Professional projects

Over my prior positions I have been lucky enough to work in a diverse range of labs. As a result of this I have been able to experience and appreciate several different fields of life science research. This has also given me a broad understanding of multiple distinct techniques, expanding my tool box when encountering new problems. My skillset includes fundamental biological techniques such as PCR, western blotting, protein production, cell culture, and HPLC to more complex techniques including structural biology, mass spectrometry, isothermal titration calorimetry, spectroscopy, and many more. In addition to what I know, I am always keen to learn new techniques and ways to tackle interesting questions. 

I enjoy all aspects of life science from the fundamental research, to in-depth characterisation, to wide-screening, to searching for applications. During my later positions, my focus was on the design, production, analysis and understanding of proteins. These marvelous machines perform the majority of the cells functions and can increasingly be designed and harnessed in new and exciting ways for therapeutics or engineered effects. 

All of the work shown here has either been published or is shown with the permission of all parties involved. Please note that unpublished or confidential results cannot be displayed here. For this reason, the information shown on a few of the projects is sparse or absent entirely. This is by design and I apologise for the lack of detail. If you are curious, feel free to get in touch via the email at the bottom of the page and depending on circumstances I may be able to expand further. 

Pseudomonas aeruginosa is a noscomial pathogen that is responsible for a large number of hospital acquired infections. Compounding this issue is the fact that P. aeruginosa possesses strong innate antibiotic resistance through chromosomally encoded multi-drug efflux pumps. This makes treatment of infections highly problematic and the existence of these proteins enables quick acquisition of additional drug resistances. 

Cell surface fimbriae are essential in the primary colonisation phase of initial adherence to epithelial surfaces. P. aeruginosa possesses two distinct pili, the well characterised multi-functional type IV pilus, and the less studied TAD pilus, which is only involved in the adherence to lung epithelial cells. This project sought to understand how the structure of this pilus, as well as how binding to the cell surface is mediated. 

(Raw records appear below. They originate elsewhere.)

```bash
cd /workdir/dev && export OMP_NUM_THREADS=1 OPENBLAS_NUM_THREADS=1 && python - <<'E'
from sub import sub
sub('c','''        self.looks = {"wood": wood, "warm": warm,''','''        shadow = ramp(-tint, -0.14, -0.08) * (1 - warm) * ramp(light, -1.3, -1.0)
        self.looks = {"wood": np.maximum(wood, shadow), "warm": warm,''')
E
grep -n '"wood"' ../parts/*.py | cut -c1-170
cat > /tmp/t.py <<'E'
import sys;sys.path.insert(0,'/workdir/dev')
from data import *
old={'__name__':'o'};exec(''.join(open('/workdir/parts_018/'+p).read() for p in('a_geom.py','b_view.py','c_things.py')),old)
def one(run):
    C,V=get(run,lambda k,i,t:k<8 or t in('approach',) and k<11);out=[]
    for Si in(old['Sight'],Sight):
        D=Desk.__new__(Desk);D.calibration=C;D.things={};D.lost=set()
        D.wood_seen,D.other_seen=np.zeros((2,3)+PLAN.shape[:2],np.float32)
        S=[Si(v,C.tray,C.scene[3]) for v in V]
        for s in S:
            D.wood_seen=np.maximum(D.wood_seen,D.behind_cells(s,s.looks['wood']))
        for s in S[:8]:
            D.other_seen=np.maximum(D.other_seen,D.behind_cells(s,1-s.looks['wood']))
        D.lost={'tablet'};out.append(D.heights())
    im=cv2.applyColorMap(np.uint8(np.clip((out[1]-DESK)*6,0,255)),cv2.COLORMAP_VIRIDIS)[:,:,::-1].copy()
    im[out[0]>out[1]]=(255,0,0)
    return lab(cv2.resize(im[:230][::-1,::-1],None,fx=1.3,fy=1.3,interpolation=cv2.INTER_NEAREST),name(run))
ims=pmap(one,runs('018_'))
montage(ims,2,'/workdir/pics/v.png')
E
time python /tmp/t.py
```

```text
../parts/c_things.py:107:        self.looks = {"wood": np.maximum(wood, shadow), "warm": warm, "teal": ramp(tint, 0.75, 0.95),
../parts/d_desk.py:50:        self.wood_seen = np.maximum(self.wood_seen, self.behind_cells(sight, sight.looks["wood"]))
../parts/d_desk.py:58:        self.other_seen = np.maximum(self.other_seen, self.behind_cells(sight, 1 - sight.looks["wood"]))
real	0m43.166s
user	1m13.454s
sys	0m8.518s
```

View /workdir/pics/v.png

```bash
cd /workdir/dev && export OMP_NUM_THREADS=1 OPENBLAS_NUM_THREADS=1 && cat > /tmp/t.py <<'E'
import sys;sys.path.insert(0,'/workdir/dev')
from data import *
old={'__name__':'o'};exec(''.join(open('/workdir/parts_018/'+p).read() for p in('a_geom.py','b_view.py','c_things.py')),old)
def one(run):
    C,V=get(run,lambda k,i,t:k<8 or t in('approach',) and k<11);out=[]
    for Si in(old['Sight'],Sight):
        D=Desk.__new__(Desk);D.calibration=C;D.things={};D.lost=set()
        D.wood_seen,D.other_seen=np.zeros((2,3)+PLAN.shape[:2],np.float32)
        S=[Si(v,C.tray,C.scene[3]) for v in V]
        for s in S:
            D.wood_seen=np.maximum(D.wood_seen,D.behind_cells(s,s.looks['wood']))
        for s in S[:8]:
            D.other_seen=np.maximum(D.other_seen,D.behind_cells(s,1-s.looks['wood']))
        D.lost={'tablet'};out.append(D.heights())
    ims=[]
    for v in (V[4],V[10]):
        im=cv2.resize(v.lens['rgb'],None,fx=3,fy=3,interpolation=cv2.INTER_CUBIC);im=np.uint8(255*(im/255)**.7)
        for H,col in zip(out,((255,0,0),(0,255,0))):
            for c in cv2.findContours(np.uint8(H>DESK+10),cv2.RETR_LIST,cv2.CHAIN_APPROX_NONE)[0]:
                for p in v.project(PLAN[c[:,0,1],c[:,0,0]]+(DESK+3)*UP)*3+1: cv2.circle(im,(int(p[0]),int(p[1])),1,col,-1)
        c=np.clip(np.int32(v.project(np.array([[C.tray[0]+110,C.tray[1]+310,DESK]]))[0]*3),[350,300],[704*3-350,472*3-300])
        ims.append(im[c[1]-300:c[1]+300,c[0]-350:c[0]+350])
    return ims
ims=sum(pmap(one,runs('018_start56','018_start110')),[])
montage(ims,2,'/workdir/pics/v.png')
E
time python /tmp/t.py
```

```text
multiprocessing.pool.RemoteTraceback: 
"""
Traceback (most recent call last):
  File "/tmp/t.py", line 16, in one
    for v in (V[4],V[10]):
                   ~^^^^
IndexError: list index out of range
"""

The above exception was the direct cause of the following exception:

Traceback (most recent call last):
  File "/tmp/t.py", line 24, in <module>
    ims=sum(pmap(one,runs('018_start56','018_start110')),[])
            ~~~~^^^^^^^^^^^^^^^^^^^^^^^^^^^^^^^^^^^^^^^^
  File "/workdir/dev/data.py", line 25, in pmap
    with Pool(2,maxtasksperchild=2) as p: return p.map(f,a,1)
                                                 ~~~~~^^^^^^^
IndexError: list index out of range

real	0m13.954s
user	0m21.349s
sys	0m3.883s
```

Amyloids are implicated in a wide range of human diseases including Alzheimer's. Amyloids are formed of soluble protein monomers aggregated into a fibrillar structure with the monomers arranged in a repeating β-sheet perpendicular to the direction of the fibril. Theoretically, all proteins can form amyloids, though only a few are known to cause disease. With the aging population, the incidence of Alzheimer's is only increasing. As a poorly understood condition, research into this field is vital to improve our knowledge and to possibly enable the development of treatments. 

Amyloid-β is formed from repeats of a peptide released from the amyloid precursor protein. These peptides form amyloidal protofilaments which in turn associate to form a double helical structure. This leads to variations in the pitch and rise of the helix. Amyloid-β presents as two distinct polymorphs with the pitch measured by the distance between the grooves of the helix, called the crossover distance (CD). 

We sought to characterise the two polymorphs through electron microscopy. We wished to observe their distribution and observe whether this distribution changes over a time course of assembly. We observed that in the later stages of assembly the filaments typically present with a longer CD indicating that this is a more stable formation of the filament. 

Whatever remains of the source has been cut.